On its release in 1981, 'Discipline' represented a startling reinvention for this most restless of bands.
When Robert Fripp declared in 1974 that King Crimson had "ceased to exist" nobody could have foreseen that they would break their silence seven years later with an album that perhaps had more in common with the then current post-punk new wave than the band's progressive rock past.
Released in 1981, 'Discipline' was a startling reinvention with a new line-up performing radically different material that managed to delight fans, confound critics and pick up a substantial new audience along the way.

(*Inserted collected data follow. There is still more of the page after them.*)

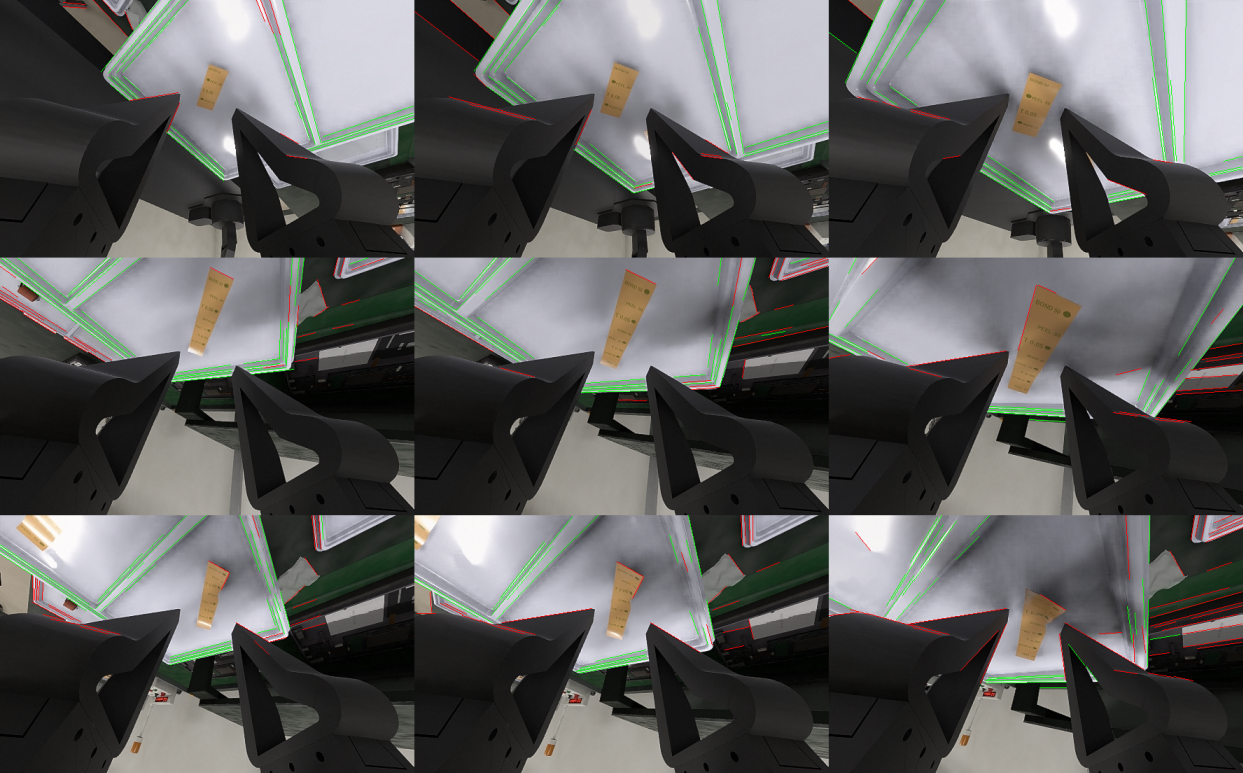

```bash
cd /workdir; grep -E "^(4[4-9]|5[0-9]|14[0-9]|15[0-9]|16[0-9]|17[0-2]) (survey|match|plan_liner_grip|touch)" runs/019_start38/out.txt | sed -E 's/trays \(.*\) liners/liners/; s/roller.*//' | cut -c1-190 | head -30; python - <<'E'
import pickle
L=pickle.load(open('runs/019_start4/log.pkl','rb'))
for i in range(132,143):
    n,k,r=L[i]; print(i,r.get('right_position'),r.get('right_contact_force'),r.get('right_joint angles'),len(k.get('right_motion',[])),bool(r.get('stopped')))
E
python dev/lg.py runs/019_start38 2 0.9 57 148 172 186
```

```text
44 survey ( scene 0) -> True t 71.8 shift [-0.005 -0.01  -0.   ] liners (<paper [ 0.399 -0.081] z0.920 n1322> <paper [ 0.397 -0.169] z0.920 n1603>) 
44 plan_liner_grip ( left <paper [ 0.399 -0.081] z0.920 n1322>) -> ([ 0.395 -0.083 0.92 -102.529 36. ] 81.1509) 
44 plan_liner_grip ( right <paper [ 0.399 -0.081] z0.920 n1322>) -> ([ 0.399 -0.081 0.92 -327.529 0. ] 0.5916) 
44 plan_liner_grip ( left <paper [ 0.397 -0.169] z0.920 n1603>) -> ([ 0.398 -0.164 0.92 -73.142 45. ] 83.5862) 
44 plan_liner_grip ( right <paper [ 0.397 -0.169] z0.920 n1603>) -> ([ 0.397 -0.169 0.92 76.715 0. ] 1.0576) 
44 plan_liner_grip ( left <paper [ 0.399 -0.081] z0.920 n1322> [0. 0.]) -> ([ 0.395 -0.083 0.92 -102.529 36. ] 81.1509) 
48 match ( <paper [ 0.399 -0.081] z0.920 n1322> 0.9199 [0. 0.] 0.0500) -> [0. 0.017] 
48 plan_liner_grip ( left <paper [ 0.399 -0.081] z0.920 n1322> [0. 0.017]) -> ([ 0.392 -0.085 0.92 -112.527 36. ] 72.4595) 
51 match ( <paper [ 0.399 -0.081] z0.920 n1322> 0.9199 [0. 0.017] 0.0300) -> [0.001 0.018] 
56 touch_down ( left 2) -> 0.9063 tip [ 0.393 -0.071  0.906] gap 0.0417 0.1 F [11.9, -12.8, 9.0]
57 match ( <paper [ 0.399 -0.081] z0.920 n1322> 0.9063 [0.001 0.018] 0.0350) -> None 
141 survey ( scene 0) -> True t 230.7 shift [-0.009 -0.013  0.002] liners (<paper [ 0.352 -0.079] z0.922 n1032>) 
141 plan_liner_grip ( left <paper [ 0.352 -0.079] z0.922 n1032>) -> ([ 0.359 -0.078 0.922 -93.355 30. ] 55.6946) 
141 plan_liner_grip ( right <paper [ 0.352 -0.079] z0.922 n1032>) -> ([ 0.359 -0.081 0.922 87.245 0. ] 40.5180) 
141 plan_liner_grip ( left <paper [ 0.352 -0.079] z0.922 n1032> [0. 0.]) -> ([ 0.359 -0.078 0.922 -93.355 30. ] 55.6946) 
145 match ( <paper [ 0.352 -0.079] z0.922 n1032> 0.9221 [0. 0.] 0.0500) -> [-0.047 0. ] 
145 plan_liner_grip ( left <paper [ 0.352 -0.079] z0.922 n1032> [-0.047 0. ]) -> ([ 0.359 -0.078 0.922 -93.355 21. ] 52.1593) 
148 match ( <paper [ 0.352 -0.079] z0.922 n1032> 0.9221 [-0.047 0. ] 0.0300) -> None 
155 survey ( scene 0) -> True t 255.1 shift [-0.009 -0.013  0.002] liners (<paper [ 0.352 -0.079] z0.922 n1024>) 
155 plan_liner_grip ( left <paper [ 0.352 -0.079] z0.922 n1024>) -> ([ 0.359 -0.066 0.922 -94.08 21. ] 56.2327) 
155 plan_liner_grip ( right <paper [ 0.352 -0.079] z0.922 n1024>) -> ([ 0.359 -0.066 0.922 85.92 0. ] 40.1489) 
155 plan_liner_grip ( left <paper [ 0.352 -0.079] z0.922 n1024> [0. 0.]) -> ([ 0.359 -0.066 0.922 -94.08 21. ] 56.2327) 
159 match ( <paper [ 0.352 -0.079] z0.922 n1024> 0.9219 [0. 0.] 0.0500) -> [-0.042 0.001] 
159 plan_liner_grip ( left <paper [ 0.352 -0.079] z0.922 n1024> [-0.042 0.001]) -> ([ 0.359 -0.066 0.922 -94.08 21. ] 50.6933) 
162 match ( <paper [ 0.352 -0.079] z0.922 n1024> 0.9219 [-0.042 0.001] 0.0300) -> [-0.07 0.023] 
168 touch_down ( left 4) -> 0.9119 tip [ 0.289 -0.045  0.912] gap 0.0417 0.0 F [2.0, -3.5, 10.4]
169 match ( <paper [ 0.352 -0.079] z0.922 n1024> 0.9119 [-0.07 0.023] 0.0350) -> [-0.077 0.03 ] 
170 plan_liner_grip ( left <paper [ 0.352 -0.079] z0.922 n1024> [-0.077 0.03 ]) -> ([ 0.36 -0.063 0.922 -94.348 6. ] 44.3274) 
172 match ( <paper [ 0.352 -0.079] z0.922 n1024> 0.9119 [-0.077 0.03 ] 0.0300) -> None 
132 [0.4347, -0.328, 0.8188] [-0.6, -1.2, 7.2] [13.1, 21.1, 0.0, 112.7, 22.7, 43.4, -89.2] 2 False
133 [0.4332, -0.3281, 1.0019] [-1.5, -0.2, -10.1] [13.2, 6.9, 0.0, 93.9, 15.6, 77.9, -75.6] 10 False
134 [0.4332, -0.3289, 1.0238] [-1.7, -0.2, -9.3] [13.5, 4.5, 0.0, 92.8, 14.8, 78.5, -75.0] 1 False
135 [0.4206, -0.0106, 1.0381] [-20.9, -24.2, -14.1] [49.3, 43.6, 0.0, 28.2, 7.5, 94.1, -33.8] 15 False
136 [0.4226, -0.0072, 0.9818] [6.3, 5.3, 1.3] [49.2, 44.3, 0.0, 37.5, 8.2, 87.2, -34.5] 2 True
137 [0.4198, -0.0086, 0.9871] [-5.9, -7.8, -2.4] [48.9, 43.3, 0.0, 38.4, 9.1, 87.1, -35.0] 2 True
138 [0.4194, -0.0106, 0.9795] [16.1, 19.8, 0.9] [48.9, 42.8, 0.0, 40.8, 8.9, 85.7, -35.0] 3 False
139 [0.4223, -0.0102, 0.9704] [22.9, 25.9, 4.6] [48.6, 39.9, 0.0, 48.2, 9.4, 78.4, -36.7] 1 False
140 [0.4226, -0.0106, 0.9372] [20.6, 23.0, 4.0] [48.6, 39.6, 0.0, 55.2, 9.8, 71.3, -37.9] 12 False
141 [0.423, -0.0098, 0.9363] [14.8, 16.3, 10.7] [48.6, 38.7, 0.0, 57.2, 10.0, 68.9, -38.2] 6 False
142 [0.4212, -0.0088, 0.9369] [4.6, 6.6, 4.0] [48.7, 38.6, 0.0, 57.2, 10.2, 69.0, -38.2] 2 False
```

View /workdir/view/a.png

30 years on, 'Discipline' remains one of the key albums of the early 1980s and one of the most popular and influential in King Crimson's catalogue.
As different from the 1970s King Crimson, as the 1970s line-ups had been from the 1960s band, the new quartet of Robert Fripp, Bill Bruford, Adrian Belew (ex-Zappa, Bowie, Talking Heads) and Tony Levin (Peter Gabriel), rapidly established itself as a force on the live circuit.
The longer songs of the 1960s and early 1970s and the extended improvisations of the live performances from the earlier touring bands were replaced with a series of short taut songs imbued with a minimalist aesthetic that featured complex interwoven guitar lines, (coined 'rock gamelan') Belew's distinctive vocals, Bruford's new armoury of electronic percussion and Levin's fluid bass and Chapman stick lines.
Songs written for the album became firm fixtures in the band's repertoire and the stature and influence of the material has grown over the years. 'Matte Kudasai' for example, has become something of a modern standard recorded by jazz vocalist Kurt Elling last year and performed live recently by K.D. Lang.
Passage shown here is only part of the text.